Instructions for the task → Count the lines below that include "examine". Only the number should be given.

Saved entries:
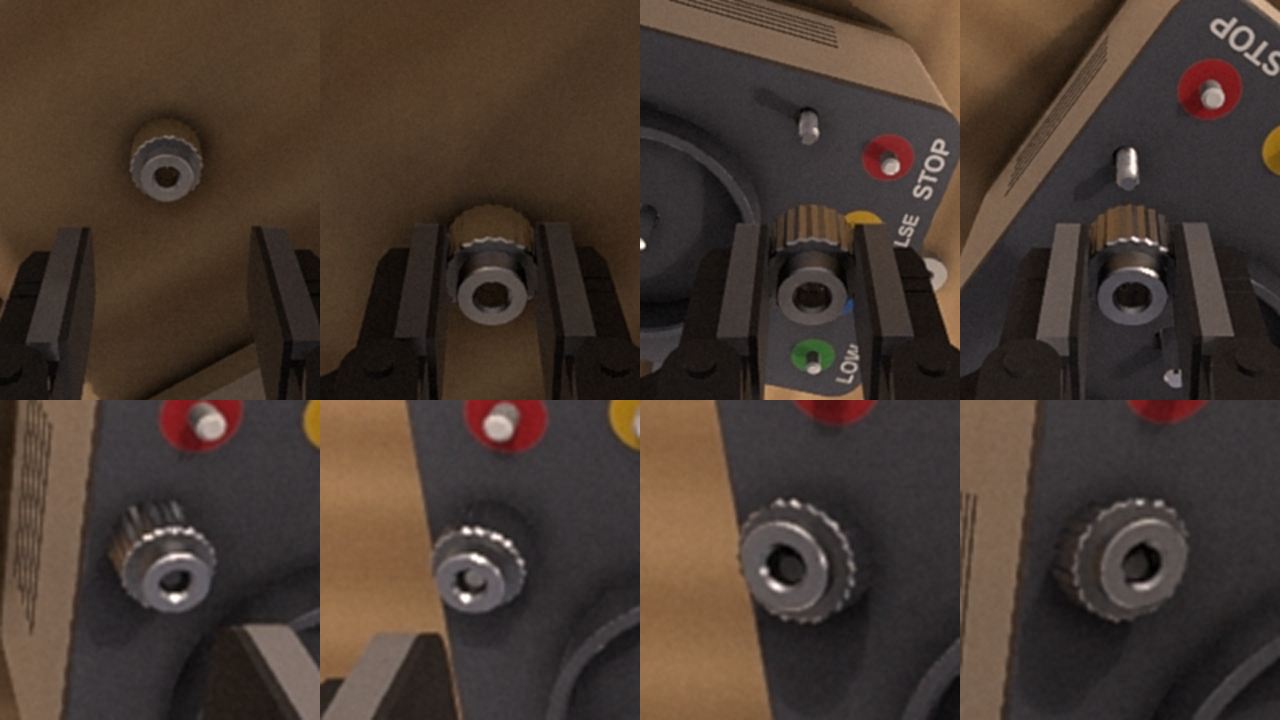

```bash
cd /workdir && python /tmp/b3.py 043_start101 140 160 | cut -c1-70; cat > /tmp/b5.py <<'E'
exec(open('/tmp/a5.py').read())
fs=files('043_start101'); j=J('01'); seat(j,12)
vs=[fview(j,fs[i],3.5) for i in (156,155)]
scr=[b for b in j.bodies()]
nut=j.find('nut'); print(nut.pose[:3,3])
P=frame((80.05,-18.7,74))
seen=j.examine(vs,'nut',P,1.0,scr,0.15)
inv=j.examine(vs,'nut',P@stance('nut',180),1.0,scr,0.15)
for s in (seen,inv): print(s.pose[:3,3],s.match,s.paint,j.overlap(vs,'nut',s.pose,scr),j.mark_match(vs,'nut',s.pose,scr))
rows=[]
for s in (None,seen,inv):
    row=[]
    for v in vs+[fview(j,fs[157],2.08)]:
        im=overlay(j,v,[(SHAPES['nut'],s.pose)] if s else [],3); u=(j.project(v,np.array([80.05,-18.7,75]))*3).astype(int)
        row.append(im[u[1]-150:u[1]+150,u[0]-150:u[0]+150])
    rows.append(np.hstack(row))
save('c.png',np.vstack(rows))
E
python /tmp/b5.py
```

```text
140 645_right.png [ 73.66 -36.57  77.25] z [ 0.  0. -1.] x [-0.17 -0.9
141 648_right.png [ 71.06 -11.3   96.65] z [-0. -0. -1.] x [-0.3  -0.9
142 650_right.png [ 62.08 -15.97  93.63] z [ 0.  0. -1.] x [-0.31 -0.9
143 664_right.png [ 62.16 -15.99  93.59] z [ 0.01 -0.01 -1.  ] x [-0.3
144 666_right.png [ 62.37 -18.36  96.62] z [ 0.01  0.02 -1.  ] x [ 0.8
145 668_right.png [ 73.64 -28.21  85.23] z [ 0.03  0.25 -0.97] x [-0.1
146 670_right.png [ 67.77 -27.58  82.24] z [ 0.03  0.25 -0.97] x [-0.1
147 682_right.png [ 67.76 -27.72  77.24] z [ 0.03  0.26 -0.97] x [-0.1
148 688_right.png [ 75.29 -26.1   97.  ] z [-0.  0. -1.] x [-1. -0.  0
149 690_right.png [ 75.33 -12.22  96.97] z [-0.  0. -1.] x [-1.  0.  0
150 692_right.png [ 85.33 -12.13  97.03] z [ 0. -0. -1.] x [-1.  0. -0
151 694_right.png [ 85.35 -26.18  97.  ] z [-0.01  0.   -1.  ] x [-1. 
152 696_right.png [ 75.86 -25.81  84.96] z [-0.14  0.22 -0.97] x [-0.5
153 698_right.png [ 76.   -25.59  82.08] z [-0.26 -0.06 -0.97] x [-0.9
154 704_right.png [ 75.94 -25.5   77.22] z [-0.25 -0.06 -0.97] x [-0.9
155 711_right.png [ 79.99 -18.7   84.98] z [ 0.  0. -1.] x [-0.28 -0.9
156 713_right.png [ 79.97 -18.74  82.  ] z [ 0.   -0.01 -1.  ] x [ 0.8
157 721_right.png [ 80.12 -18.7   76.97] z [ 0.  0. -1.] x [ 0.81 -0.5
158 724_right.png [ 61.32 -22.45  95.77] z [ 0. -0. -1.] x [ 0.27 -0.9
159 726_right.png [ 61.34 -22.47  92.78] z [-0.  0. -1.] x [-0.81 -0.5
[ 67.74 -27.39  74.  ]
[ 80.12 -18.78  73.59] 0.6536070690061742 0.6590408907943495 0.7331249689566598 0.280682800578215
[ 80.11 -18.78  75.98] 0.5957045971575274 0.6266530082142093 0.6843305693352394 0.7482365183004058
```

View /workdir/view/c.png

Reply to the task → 2